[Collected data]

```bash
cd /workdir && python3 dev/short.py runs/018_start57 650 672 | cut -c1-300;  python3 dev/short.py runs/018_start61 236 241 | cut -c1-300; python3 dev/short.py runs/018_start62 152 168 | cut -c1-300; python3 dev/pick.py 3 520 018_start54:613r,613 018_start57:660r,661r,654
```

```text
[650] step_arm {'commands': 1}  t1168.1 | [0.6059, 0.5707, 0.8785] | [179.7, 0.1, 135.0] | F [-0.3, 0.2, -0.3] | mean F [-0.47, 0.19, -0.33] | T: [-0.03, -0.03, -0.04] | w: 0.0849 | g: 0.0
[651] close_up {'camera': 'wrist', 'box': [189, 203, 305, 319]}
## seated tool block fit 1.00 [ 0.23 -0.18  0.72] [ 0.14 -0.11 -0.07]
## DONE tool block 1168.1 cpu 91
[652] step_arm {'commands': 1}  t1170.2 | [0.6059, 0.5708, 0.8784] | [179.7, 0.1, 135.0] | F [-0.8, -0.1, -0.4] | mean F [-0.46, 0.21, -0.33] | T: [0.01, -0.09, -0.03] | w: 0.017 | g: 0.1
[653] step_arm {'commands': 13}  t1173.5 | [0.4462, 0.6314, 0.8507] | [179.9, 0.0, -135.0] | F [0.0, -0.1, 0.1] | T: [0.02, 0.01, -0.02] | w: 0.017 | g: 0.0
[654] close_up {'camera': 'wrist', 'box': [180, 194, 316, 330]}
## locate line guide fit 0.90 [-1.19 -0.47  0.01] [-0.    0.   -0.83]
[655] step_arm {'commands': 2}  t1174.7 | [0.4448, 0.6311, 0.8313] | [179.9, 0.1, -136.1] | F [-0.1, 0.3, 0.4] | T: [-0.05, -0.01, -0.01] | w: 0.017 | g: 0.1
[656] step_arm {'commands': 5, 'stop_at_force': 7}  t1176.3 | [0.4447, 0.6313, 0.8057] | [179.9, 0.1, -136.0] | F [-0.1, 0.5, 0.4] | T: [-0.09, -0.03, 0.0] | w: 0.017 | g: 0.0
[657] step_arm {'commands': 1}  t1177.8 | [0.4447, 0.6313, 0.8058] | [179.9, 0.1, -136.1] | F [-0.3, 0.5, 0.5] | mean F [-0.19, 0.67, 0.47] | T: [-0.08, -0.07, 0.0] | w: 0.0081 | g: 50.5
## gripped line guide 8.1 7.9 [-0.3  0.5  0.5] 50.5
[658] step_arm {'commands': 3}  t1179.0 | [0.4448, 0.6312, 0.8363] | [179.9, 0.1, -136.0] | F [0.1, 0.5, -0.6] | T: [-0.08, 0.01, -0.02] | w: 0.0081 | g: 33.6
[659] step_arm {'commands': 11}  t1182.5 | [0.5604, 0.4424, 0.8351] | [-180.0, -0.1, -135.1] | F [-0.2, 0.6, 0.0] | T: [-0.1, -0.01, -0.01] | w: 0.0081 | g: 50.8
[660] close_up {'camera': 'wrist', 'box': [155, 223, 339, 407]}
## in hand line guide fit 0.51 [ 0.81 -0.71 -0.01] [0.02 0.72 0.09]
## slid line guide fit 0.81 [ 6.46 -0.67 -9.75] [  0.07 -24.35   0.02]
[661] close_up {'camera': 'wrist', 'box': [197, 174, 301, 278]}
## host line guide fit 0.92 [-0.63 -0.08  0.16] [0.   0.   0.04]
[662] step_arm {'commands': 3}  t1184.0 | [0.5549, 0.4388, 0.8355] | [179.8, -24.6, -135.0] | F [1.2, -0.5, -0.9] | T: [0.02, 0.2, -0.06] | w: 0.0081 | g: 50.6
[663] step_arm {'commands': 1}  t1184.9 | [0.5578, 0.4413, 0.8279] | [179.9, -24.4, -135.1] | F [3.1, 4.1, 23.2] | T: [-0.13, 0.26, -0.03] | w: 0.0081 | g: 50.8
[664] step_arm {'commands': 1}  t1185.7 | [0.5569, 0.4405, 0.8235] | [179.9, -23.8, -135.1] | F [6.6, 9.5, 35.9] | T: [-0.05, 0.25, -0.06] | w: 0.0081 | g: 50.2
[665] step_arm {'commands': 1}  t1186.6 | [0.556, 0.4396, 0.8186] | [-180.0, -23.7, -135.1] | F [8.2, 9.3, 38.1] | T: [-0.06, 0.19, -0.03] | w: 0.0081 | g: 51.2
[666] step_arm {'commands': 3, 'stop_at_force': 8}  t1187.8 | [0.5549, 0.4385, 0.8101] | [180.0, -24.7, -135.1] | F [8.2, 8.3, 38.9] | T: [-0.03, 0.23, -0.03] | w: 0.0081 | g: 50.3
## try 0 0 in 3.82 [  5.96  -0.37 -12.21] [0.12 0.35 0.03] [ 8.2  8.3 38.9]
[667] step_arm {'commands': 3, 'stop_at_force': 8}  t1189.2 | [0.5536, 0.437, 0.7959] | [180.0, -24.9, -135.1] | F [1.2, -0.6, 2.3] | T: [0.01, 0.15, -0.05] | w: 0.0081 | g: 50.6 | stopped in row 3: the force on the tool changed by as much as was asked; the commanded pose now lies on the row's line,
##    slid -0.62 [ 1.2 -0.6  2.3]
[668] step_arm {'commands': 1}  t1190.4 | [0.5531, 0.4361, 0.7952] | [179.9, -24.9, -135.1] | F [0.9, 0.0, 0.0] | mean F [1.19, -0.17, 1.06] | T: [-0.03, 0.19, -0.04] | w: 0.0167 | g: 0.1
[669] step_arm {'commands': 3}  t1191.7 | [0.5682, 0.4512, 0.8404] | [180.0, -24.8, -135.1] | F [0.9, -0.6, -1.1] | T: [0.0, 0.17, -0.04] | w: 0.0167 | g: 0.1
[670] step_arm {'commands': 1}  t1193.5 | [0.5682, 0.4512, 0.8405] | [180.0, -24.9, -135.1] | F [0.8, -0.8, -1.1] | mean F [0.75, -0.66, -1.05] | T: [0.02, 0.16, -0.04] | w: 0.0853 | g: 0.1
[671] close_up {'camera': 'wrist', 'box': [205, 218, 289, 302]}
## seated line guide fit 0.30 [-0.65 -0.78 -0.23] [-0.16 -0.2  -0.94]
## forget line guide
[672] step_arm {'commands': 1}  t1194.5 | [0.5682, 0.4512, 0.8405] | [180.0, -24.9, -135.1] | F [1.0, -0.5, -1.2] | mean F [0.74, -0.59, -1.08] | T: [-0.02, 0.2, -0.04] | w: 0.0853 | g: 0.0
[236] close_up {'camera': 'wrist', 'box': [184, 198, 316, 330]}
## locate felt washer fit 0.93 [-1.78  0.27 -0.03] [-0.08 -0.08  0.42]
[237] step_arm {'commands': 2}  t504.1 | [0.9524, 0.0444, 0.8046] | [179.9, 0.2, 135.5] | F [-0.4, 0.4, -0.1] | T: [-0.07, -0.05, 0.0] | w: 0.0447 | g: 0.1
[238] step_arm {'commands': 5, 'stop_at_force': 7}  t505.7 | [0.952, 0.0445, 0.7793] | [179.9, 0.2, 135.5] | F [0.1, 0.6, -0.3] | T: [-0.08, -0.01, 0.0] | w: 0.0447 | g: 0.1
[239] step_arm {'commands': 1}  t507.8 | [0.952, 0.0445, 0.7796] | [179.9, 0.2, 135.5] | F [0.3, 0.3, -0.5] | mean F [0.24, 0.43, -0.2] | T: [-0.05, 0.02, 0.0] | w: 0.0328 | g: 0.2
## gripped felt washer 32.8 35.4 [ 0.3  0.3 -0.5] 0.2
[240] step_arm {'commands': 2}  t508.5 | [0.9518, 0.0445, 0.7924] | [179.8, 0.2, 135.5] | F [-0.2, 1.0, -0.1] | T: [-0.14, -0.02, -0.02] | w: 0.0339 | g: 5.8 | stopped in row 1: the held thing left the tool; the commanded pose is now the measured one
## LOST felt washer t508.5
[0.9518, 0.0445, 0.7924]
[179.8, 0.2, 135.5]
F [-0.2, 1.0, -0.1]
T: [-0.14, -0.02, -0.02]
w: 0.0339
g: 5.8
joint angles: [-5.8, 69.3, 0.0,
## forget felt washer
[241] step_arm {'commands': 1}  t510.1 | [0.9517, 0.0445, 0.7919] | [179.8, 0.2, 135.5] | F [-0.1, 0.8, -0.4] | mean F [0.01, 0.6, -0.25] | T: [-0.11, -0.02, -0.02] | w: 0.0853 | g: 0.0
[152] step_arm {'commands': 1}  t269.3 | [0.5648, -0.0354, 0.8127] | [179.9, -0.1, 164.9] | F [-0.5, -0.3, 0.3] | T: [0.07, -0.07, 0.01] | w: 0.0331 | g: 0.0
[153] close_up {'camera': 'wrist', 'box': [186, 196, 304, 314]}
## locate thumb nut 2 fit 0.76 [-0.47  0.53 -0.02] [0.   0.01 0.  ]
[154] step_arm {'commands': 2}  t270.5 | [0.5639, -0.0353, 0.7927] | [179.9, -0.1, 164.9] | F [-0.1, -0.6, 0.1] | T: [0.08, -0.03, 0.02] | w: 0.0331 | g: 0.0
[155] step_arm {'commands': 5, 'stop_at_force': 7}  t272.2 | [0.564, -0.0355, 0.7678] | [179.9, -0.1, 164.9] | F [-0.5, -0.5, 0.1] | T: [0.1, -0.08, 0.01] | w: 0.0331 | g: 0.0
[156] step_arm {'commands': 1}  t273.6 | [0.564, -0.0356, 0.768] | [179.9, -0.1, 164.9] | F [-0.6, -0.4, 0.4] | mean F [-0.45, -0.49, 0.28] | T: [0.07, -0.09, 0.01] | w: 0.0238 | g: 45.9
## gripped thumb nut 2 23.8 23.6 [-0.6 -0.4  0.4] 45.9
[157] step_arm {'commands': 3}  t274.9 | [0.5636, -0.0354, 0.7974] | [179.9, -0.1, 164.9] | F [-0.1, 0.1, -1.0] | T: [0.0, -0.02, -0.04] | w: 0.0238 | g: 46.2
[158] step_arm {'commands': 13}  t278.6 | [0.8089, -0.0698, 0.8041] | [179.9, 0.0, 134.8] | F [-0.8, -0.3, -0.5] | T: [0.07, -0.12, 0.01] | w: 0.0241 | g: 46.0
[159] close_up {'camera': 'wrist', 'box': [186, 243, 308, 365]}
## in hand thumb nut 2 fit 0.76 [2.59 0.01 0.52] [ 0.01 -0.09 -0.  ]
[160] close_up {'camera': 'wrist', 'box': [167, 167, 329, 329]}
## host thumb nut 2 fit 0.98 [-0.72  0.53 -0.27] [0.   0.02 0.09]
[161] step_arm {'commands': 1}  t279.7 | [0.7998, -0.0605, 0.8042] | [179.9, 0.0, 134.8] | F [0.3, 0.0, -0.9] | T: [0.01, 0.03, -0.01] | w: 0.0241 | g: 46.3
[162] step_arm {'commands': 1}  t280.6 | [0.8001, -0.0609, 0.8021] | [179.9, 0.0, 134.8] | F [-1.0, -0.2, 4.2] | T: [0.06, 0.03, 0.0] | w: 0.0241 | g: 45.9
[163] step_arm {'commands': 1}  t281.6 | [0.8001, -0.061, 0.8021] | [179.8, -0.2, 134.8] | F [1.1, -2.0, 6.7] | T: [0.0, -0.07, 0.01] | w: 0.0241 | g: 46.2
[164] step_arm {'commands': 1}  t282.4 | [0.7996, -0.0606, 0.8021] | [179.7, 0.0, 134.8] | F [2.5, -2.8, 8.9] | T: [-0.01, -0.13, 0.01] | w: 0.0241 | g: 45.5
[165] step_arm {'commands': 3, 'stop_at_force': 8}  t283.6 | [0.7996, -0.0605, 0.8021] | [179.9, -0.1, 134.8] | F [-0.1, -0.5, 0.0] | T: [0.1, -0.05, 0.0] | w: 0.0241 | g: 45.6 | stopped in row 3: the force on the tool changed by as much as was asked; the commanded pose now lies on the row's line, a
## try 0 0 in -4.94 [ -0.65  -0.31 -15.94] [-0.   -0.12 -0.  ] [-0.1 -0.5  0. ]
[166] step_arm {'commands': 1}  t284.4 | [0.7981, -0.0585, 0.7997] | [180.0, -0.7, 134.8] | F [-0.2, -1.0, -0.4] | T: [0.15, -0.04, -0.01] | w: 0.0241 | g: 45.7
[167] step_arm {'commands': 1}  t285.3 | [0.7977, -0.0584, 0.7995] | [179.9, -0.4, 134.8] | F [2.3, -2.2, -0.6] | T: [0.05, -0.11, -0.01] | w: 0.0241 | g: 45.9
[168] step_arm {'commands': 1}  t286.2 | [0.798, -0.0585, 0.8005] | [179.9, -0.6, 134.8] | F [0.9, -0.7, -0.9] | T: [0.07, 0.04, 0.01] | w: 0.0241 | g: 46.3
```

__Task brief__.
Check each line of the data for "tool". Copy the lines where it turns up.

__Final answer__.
## seated tool block fit 1.00 [ 0.23 -0.18  0.72] [ 0.14 -0.11 -0.07]
## DONE tool block 1168.1 cpu 91
[667] step_arm {'commands': 3, 'stop_at_force': 8}  t1189.2 | [0.5536, 0.437, 0.7959] | [180.0, -24.9, -135.1] | F [1.2, -0.6, 2.3] | T: [0.01, 0.15, -0.05] | w: 0.0081 | g: 50.6 | stopped in row 3: the force on the tool changed by as much as was asked; the commanded pose now lies on the row's line,
[240] step_arm {'commands': 2}  t508.5 | [0.9518, 0.0445, 0.7924] | [179.8, 0.2, 135.5] | F [-0.2, 1.0, -0.1] | T: [-0.14, -0.02, -0.02] | w: 0.0339 | g: 5.8 | stopped in row 1: the held thing left the tool; the commanded pose is now the measured one
[165] step_arm {'commands': 3, 'stop_at_force': 8}  t283.6 | [0.7996, -0.0605, 0.8021] | [179.9, -0.1, 134.8] | F [-0.1, -0.5, 0.0] | T: [0.1, -0.05, 0.0] | w: 0.0241 | g: 45.6 | stopped in row 3: the force on the tool changed by as much as was asked; the commanded pose now lies on the row's line, a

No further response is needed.